Israel medicine has trumped politics again, this time in order to perform a kidney transplant for the desperate Jordanian parents of a seven-year-old boy, making the diplomatic row between Jordan and Israel over the killing of a Jordanian judge just another whiff of Arab hot air.
“Y” received a new life at the hands of Israeli doctors at Rambam Health Care Campus, where doctors only one month ago began performing pediatric kidney transplants. News of availability of this surgery traveled quickly and within a few days Rambam received a request from the Jordanian parents of “Y,” “Please help us by doing a kidney transplantation on our son.” A few days ago it happened.
The little boy, “Y,” suffered from acute kidney failure and needed a new kidney to survive. However, the procedure is not available in Jordan. After checking all possible options, his parents felt that Rambam was the best place to go. They turned to Dalia Bessa, the Israeli Civil Administration Health Services Coordinator, to help bring their son to Rambam.
For Rambam this came as quite a surprise—the procedure had only been available for a few weeks there. Prior to that, Rambam only offered kidney transplants for adults. Once Rambam received approval for performing this surgery in children, the hospital became the second in Israel able to provide this service, and the only one in northern Israel.
Due to the immediate danger to “Y”’s life, approvals were processed quickly.
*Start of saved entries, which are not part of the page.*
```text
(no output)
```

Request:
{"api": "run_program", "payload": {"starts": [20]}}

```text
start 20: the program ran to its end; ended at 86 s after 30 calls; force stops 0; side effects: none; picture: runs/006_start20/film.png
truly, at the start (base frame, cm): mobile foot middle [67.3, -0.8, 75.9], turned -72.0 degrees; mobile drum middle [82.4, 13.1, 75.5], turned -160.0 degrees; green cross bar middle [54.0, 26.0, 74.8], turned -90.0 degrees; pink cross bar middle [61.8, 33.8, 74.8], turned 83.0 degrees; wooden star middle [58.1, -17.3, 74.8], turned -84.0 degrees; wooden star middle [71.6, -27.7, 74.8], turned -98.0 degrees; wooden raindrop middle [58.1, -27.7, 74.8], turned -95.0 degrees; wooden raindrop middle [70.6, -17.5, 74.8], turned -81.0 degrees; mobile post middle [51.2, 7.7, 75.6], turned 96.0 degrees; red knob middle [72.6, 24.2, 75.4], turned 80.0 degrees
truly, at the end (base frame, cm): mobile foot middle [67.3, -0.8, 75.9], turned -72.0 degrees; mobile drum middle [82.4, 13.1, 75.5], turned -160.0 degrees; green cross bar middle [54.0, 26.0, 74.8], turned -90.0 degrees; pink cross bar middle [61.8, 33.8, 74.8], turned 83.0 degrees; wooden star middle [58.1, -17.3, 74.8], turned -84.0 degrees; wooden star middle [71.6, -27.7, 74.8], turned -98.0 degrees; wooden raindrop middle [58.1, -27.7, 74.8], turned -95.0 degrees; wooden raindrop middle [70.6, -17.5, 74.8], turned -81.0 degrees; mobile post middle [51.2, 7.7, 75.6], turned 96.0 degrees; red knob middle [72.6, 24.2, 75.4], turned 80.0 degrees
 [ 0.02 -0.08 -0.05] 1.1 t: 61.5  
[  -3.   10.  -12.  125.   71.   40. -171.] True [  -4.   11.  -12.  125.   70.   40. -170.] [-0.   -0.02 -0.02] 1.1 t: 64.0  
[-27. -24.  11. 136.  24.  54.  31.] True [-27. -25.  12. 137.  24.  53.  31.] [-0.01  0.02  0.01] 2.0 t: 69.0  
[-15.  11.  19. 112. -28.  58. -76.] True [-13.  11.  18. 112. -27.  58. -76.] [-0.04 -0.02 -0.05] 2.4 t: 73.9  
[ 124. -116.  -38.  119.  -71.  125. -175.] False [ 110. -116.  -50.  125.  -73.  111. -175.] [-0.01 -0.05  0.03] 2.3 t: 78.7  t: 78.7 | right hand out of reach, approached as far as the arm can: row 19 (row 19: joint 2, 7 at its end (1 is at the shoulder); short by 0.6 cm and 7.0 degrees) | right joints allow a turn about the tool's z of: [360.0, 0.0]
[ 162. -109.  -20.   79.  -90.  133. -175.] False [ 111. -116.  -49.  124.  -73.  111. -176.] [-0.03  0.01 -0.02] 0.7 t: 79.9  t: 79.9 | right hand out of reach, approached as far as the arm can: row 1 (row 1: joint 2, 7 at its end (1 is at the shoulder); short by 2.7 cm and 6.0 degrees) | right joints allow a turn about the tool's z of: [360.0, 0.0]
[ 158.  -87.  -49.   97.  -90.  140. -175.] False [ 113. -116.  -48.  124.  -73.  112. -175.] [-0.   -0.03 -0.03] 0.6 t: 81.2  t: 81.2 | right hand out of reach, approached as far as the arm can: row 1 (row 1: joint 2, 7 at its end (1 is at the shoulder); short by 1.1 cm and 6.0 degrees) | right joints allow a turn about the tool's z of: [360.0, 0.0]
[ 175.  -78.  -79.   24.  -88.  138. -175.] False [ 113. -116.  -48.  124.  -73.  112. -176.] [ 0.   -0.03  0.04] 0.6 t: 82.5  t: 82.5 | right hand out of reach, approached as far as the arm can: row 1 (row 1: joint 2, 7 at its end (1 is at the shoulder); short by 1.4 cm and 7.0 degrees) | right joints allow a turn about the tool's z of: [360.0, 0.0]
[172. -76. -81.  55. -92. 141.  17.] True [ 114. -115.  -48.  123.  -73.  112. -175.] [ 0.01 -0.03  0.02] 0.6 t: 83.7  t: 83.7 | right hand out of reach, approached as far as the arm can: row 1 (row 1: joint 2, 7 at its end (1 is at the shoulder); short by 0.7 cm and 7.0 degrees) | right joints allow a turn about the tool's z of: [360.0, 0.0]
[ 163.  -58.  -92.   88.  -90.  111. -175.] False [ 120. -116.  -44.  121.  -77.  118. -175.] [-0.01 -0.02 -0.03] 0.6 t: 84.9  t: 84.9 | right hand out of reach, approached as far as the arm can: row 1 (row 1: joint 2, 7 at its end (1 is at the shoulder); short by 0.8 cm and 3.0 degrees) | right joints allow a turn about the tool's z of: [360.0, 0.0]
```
He came to Rambam shortly before surgery to undergo pre-surgical examinations and tests. Since he needed to undergo daily dialysis, and tissue matches had determined that his mother was a suitable donor, he stayed at Rambam. Even though his parents had seven other children, both parents stayed with “Y” to see him through this life-saving surgery.
When the day came, it was literally a day of surgery. First, the little boy’s mother underwent a three-hour procedure performed by a multidisciplinary team to remove one of her kidneys. Then a different multidisciplinary team brought “Y” into a separate surgical suite where the three-hour transplantation was performed.
The surgeries were successful and two days later “Y” and his mother were able to see each other. “Y” is now in a regular pediatric room becoming acclimated to his new life, no longer dependent on machines to stay alive. Soon he and his parents will return to Jordan.
Last year, 600 children and adults from the Palestinian Authority were brought to Rambam for a variety of simple to complex medical problems.